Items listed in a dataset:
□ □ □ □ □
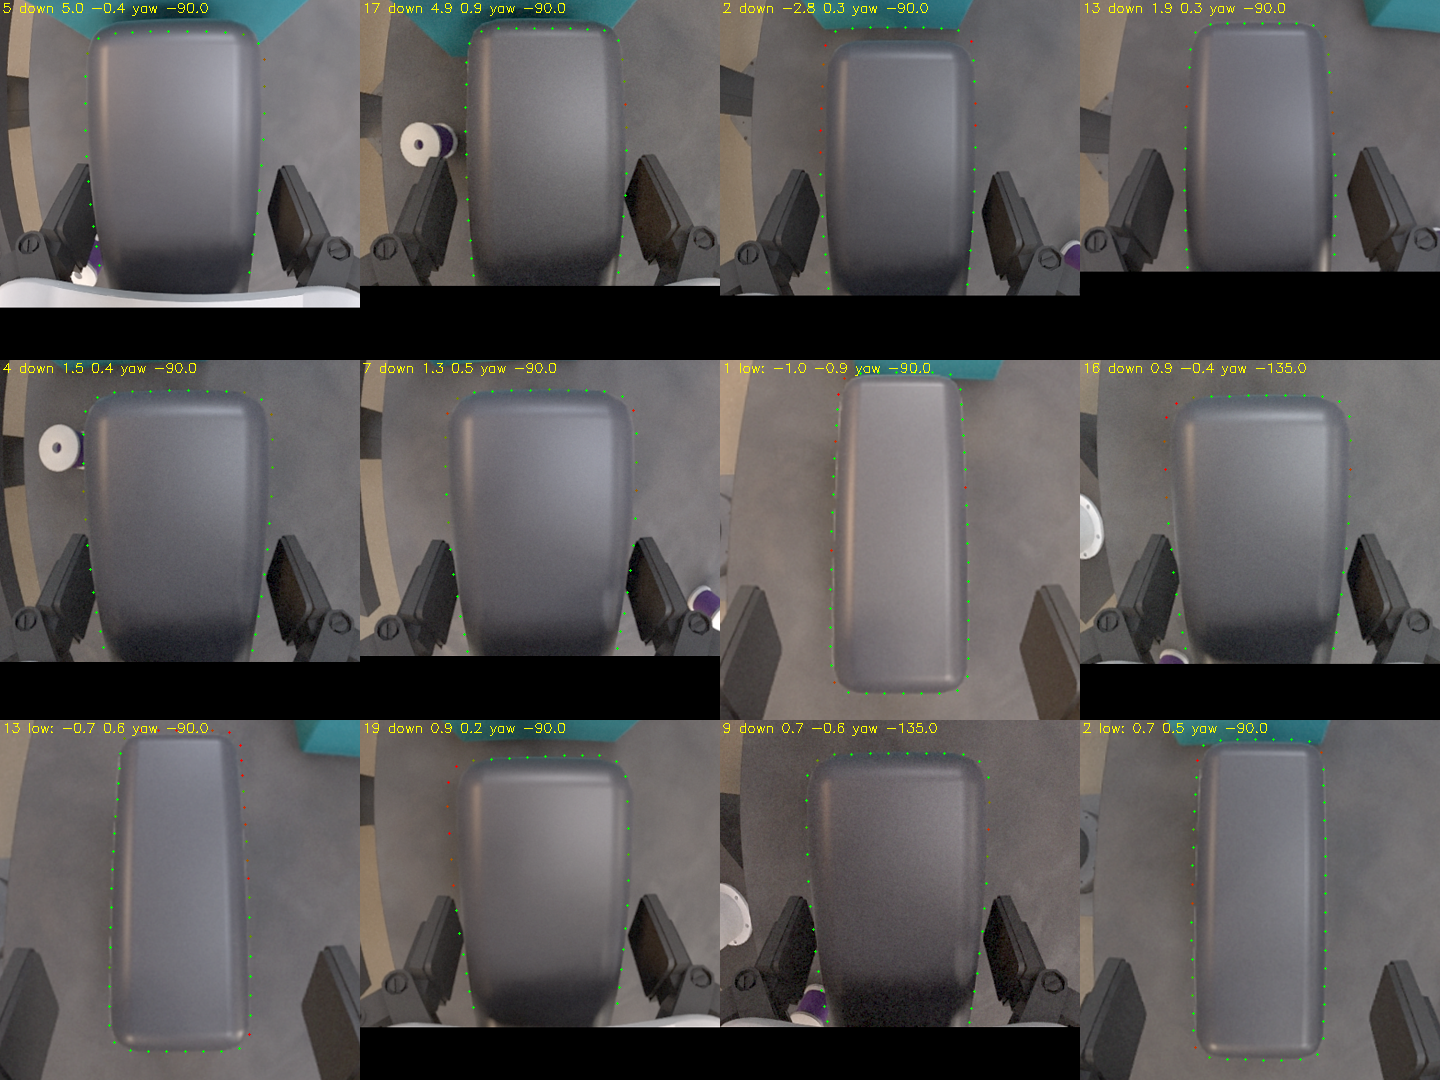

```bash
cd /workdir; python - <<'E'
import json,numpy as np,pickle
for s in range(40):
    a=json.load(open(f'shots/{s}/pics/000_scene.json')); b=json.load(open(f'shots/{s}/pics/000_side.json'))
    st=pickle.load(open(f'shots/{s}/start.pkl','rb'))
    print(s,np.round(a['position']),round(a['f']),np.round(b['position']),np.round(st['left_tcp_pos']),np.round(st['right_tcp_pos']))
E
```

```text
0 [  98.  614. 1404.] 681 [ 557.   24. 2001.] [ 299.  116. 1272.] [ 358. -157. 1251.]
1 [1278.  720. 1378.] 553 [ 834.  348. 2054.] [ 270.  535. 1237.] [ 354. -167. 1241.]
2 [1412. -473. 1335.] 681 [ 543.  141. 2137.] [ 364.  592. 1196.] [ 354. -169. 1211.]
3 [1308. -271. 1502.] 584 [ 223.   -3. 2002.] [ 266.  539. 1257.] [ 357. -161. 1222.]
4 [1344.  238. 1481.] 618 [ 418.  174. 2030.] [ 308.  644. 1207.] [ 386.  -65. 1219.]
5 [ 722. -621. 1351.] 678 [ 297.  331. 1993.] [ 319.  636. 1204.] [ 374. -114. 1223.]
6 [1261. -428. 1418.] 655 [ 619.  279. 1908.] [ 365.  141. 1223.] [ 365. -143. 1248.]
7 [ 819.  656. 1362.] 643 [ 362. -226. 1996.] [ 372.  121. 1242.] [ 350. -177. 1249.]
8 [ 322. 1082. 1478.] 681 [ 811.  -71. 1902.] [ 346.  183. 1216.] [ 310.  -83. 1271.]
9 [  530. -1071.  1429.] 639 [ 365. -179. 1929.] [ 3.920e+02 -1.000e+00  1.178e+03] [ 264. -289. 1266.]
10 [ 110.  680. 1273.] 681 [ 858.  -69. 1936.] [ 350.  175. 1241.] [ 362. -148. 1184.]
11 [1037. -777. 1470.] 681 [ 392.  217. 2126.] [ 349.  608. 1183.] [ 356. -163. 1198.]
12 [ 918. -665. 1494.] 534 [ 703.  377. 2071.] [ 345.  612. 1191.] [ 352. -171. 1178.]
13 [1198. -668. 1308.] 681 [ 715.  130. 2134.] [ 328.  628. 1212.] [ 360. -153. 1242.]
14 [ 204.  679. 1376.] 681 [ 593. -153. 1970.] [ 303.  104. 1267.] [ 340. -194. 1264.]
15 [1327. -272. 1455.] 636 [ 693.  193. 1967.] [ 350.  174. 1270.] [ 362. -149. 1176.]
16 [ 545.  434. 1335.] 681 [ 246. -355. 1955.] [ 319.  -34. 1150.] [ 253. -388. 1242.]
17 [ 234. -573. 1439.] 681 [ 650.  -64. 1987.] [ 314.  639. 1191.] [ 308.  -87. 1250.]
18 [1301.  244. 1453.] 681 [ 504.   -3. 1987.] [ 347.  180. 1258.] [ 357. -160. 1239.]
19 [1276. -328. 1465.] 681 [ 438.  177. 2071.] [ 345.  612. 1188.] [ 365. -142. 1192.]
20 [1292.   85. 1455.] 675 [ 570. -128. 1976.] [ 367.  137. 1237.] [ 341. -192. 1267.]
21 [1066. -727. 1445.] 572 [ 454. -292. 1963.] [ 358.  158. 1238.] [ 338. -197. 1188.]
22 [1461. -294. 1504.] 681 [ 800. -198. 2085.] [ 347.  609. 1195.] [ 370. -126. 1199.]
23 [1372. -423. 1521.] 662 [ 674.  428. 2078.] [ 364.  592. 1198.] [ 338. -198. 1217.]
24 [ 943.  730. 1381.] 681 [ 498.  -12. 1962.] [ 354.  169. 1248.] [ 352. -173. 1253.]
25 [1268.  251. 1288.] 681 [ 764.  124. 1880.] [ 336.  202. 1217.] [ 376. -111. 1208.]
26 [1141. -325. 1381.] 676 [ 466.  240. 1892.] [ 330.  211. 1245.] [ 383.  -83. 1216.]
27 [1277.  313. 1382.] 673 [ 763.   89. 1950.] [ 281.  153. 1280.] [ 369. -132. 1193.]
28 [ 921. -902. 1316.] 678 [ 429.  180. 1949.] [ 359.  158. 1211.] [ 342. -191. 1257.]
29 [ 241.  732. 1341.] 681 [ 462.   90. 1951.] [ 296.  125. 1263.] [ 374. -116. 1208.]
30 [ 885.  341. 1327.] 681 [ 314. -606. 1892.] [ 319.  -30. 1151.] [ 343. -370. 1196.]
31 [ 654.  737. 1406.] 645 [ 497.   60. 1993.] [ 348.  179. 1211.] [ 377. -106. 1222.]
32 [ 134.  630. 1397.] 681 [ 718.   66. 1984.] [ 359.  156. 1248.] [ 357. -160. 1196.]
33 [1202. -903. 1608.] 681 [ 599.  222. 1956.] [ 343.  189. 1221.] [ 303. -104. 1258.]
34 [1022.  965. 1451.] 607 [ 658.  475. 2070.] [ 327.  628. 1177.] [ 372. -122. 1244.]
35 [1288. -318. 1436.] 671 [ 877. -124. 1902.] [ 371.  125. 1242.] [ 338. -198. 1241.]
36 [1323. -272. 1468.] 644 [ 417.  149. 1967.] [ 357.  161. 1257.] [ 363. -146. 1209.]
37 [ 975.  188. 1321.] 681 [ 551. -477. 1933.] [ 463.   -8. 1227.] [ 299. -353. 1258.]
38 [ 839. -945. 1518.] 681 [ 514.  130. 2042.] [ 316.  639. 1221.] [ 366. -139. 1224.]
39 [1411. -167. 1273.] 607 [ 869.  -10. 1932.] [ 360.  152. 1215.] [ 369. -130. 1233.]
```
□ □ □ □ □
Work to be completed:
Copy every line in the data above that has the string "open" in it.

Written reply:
    a=json.load(open(f'shots/{s}/pics/000_scene.json')); b=json.load(open(f'shots/{s}/pics/000_side.json'))
    st=pickle.load(open(f'shots/{s}/start.pkl','rb'))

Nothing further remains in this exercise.